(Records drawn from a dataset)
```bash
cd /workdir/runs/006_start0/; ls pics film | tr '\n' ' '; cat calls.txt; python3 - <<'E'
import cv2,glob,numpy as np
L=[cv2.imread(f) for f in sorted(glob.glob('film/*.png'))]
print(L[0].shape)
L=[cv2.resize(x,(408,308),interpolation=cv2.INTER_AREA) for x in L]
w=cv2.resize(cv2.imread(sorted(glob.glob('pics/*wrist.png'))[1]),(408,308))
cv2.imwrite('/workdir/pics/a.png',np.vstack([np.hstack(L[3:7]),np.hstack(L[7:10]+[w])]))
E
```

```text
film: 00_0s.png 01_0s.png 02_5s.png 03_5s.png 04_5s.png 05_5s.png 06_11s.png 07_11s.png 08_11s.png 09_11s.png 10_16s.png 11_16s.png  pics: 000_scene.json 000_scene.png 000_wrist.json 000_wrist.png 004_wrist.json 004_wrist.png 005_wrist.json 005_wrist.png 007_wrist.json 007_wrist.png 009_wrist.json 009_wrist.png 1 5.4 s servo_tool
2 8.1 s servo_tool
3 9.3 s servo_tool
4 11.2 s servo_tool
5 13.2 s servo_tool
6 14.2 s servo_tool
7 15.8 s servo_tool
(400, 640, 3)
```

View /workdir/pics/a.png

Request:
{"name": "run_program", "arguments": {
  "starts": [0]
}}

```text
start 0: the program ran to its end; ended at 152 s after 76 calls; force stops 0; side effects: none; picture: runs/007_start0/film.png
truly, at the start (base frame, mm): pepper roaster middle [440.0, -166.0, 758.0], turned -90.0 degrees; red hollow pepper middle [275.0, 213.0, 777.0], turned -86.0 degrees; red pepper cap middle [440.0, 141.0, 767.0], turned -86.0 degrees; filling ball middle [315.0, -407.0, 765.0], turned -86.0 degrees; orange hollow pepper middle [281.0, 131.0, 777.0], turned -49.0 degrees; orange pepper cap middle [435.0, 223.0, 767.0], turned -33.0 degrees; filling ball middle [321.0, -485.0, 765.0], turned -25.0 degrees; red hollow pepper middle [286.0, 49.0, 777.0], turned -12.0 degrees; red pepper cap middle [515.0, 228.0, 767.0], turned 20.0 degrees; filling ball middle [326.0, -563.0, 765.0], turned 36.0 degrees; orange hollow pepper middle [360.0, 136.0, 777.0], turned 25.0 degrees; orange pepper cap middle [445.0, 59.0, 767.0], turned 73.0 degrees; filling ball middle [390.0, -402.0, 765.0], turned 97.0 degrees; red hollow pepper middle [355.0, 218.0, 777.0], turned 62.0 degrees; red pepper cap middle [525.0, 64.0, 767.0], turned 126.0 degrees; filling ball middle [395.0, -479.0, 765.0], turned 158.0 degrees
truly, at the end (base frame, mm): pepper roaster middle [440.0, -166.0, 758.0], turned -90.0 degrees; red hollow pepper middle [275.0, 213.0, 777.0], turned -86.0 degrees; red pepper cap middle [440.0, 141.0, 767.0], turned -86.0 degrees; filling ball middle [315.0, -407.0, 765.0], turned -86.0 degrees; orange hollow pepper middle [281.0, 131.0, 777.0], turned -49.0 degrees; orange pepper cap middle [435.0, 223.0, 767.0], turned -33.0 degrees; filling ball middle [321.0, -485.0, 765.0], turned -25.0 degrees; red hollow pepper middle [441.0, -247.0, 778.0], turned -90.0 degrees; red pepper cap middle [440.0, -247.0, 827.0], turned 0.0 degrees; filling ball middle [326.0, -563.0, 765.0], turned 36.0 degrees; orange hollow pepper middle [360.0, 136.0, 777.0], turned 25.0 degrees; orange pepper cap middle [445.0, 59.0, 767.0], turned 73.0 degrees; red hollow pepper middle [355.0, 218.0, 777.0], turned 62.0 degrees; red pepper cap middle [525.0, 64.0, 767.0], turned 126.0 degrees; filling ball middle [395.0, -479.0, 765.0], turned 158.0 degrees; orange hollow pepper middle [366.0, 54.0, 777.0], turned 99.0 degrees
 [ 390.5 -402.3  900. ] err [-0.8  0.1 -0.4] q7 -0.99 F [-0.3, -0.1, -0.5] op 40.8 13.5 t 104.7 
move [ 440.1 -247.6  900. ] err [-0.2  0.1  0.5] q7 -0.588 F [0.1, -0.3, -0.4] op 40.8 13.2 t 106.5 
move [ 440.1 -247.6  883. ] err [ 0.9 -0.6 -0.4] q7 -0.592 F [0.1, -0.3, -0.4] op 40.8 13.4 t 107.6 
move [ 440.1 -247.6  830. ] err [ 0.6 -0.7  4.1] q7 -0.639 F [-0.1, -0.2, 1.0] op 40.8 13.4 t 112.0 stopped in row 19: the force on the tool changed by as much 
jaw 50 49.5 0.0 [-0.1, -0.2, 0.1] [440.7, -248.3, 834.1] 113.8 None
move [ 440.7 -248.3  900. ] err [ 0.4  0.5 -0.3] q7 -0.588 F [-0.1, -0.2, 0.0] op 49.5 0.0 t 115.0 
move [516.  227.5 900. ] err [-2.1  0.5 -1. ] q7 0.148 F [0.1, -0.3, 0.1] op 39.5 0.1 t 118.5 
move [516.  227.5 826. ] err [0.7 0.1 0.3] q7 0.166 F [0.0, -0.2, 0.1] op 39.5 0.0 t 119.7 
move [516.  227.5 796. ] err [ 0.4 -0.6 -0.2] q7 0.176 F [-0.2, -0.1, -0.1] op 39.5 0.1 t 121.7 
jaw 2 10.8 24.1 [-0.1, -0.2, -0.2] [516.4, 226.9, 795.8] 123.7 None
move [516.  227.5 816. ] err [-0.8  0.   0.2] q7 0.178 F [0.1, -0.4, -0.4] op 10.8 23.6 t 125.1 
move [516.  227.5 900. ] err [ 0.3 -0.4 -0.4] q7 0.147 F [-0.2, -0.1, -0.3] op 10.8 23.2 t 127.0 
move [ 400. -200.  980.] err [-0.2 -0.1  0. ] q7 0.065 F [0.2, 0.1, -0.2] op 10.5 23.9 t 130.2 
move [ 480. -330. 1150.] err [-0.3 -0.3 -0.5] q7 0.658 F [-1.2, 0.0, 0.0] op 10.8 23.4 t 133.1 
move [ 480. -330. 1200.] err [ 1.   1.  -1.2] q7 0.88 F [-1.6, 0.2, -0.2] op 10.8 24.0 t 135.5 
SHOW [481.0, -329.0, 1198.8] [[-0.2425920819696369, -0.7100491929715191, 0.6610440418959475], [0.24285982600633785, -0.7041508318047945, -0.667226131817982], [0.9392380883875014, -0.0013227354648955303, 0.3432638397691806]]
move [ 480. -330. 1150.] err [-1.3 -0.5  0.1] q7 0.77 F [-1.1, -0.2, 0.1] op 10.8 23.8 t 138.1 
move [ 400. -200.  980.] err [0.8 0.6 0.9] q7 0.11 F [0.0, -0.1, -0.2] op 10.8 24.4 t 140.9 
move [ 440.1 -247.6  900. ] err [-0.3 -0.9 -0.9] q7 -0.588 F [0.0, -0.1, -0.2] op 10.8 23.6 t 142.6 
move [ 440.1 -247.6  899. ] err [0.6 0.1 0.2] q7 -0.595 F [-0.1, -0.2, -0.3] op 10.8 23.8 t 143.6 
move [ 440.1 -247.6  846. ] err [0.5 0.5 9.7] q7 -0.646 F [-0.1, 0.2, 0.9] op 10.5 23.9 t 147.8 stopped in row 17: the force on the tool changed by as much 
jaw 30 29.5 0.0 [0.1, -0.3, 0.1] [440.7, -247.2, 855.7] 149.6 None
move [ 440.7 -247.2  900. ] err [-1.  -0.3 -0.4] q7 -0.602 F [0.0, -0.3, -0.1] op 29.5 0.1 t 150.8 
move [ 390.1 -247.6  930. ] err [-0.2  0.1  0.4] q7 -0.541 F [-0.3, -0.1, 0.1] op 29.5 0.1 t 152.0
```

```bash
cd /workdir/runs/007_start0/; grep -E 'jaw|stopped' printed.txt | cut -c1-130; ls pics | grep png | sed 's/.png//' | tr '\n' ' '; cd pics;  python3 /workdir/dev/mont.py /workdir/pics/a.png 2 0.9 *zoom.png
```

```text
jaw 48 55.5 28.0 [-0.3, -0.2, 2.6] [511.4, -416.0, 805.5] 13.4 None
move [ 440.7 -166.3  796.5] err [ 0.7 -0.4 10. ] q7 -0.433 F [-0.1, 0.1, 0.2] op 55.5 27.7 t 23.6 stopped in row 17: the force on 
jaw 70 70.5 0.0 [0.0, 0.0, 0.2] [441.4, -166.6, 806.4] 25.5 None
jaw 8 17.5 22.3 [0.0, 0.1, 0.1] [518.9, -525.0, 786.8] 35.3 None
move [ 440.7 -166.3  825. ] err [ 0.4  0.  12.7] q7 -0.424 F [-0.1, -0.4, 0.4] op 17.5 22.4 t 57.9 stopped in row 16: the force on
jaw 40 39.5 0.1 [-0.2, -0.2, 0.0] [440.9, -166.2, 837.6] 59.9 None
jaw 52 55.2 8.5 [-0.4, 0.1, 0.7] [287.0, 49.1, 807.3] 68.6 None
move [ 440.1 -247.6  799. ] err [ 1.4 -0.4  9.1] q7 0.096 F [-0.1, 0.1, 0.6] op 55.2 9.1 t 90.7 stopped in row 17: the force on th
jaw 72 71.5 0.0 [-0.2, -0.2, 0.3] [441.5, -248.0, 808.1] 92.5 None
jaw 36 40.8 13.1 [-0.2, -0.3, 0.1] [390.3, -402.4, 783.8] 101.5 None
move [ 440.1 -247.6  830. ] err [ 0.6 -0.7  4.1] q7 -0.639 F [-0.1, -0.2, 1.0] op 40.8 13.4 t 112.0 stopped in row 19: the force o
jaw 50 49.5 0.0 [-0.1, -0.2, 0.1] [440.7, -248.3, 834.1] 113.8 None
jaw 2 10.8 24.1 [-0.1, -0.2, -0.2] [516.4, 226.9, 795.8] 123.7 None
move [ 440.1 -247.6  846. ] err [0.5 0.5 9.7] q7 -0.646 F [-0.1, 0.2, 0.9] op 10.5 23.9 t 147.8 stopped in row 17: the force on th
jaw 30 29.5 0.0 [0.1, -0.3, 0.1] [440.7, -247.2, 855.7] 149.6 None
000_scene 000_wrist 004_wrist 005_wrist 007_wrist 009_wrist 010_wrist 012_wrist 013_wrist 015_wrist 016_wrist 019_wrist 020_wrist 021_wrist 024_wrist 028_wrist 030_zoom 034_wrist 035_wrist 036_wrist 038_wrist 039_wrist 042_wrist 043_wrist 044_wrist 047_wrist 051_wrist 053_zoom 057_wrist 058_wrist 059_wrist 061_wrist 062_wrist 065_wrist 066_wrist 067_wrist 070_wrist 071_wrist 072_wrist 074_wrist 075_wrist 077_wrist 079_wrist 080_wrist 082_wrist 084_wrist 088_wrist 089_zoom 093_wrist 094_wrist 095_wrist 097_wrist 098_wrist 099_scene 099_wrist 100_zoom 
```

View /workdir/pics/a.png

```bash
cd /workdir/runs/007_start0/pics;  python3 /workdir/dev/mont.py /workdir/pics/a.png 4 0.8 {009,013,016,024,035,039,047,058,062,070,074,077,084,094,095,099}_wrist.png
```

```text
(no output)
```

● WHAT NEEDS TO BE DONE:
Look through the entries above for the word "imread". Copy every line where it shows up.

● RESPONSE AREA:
L=[cv2.imread(f) for f in sorted(glob.glob('film/*.png'))]
w=cv2.resize(cv2.imread(sorted(glob.glob('pics/*wrist.png'))[1]),(408,308))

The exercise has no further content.